É um regresso e em sentido contrário. 
Sebastião Antunes e a Quadrilha já tinham passado pela Esteira com a Cantiga da Burra aqui.

E se a Cantiga da Burra é de cariz nitidamente popular, tradicional e extrovertida, quer na letra quer nos arranjos musicais e a colaboração dos mirandeses Galandum Galundaina só reforçava ainda mais essa tradicionalidade portuguesa, o tema deste fim de semana cai quase no lado oposto.

Quando a Noite Já ia Serena - pertence ao álbum Com um abraço - é uma balada, com um forte pendor intimista e pessoal. E tal como a anterior música de Sebastião Antunes também aqui a participação da voz do caboverdiano Tito Paris reforça esse toque de introversão.

É difícil não nos identificarmos com a música para este fim de semana. Ela é sobre histórias e segredos que habitam em nós. Histórias que ficaram suspensas ou que acabaram cedo de mais, por vezes mal chegando a começar. Que não queremos que vejam a luz e a cor dos dias porque doem, porque ardem, queimam e são amargas. Todos nós temos histórias assim.
Mas no fundo ainda bem que elas existem. Pior que elas existirem, era talvez nunca terem existido.


Bom fim de semana :)





Tinha uma história que nunca contava, 
trazia um quarto fechado no olhar,
E uma viagem que planeava, 
mas não começava para nunca acabar.

Tinha um sorriso guardado em segredo,
mas não sorria para não o contar, 
tinha uma chave que fechava o medo,
nalgum arvoredo onde não queria entrar.

E quando a noite já ia serena,
disse-me a frase mais terna que ouvi:
Valeu a pena. Mesmo que o fim da história seja aqui.

E quando a noite já ia serena
disse-me a frase mais terna que ouvi:
Valeu a pena.
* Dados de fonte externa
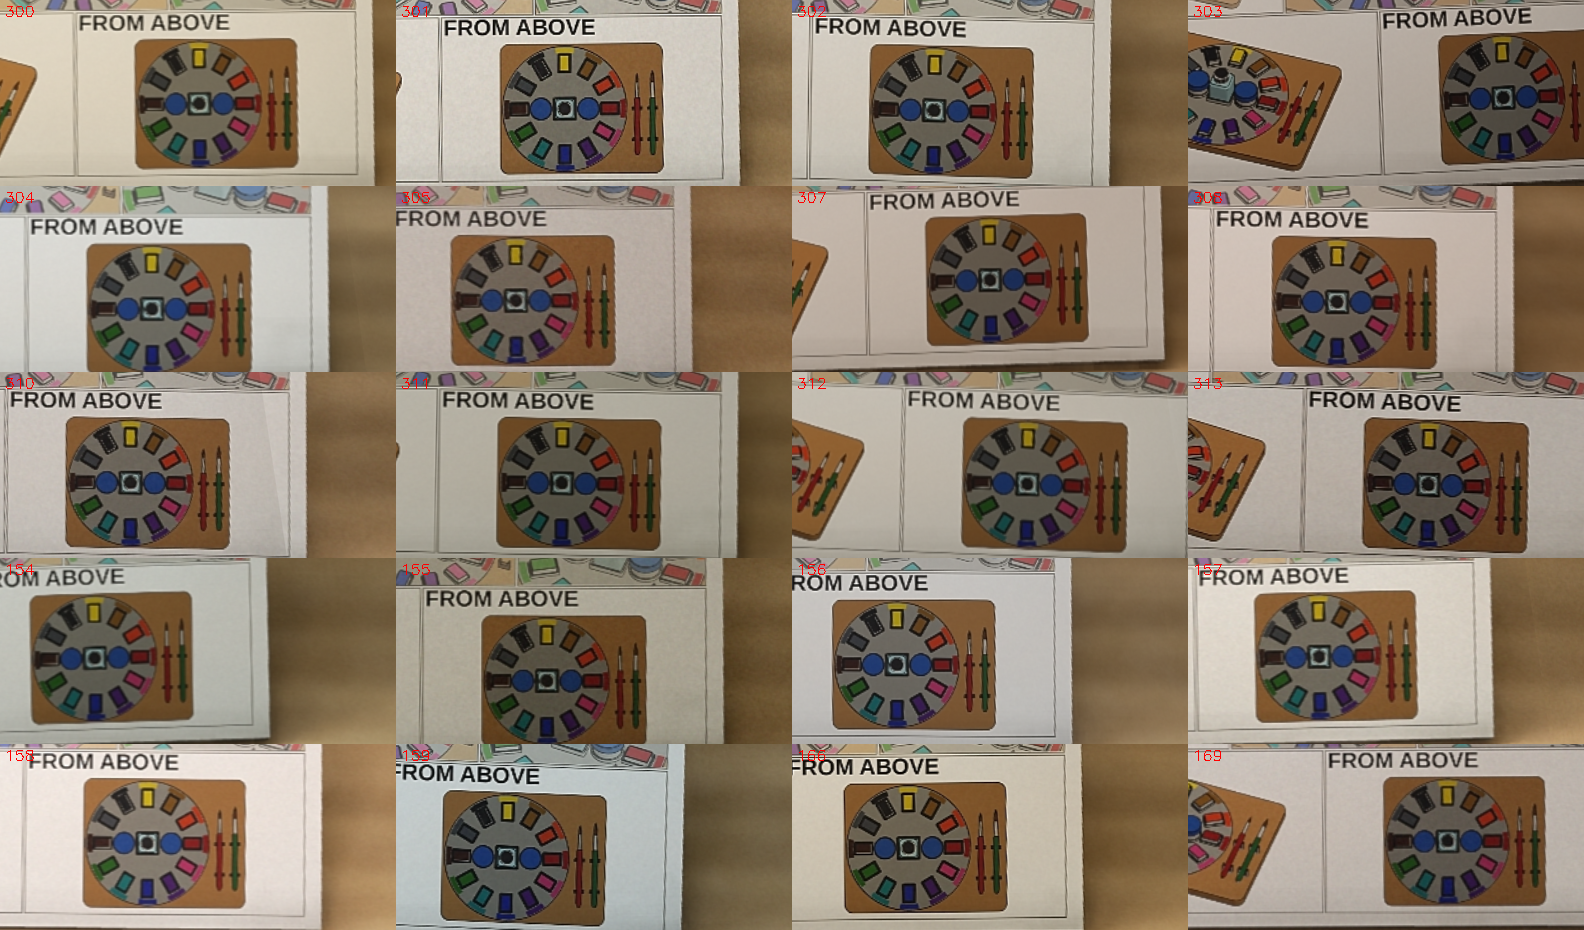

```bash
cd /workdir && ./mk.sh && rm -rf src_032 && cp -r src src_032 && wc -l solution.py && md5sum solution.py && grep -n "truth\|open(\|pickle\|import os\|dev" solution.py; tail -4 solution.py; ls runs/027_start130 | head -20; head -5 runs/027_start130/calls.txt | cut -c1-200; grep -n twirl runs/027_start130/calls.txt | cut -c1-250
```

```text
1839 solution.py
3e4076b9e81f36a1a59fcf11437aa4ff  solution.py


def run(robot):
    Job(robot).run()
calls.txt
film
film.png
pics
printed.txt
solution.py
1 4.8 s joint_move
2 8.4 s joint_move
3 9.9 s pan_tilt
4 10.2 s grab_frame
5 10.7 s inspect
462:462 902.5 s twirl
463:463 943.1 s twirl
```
Mesmo que o fim da história seja aqui.

Tinha uma nuvem da cor do mistério,
tinha palavras da cor do saber, 
tinha vontades de brincar a sério, 
mudar de hemisfério para não se perder.

Tinha lembrança da cor do poente, 
tinha o poente inteiro no falar, 
guardava o sol no esconderijo ardente,
tão quente, tão quente, já quase queimar.

E quando a noite já ia serena
disse-me a frase mais terna que ouvi:
Valeu a pena. Mesmo que o fim da história seja aqui.

E quando a noite já ia serena
disse-me a frase mais terna que ouvi:
Valeu a pena. Mesmo que o fim da história seja aqui.

Trazia a paz de uma dor que se apaga, 
e um calor que se quer apagar, 
como quem grita do alto da fraga,
que a vida nos traga distância para andar.

Deixou correr o licor dos sentidos, 
até que o dia nos veio acordar,
de mãos trocadas, de braços caídos,
achados perdidos.

Veio a manhã levezinha e serena, 
cantar-me a frase mais terna que ouvi: 
Valeu a pena. Mesmo que o fim da história seja aqui.

Veio a manhã levezinha e serena, 
cantar-me a frase mais terna que ouvi:
Valeu a pena. Mesmo que o fim da história seja aqui.

Valeu a pena. Mesmo que o fim da história seja aqui.



sábado, 29 de setembro de 2012

uma música para o fim de semana - Sebastião Antunes


Sinais dos novos tempos que a música tradicional portuguesa atravessa. 
A Canção da Burra é o tema de lançamento do álbum Com um Abraço de Sebastião Antunes.
Um músico português que criou os Quadrilha em 1991, movimenta-se nos terrenos da música popular e tradicional portuguesa, mas que vai buscar inspiração à música celta e ao norte de África.

Com a participação dos Galandum Galandaina, uma banda que se movimenta na também na música tradicional de portuguesa mas com origem mirandesa, A cantiga da Burra tem ritmos populares, fáceis de seguir com uma letra também ela a condizer com os arranjos musicais e ainda encontramos uns laivos de electrónica.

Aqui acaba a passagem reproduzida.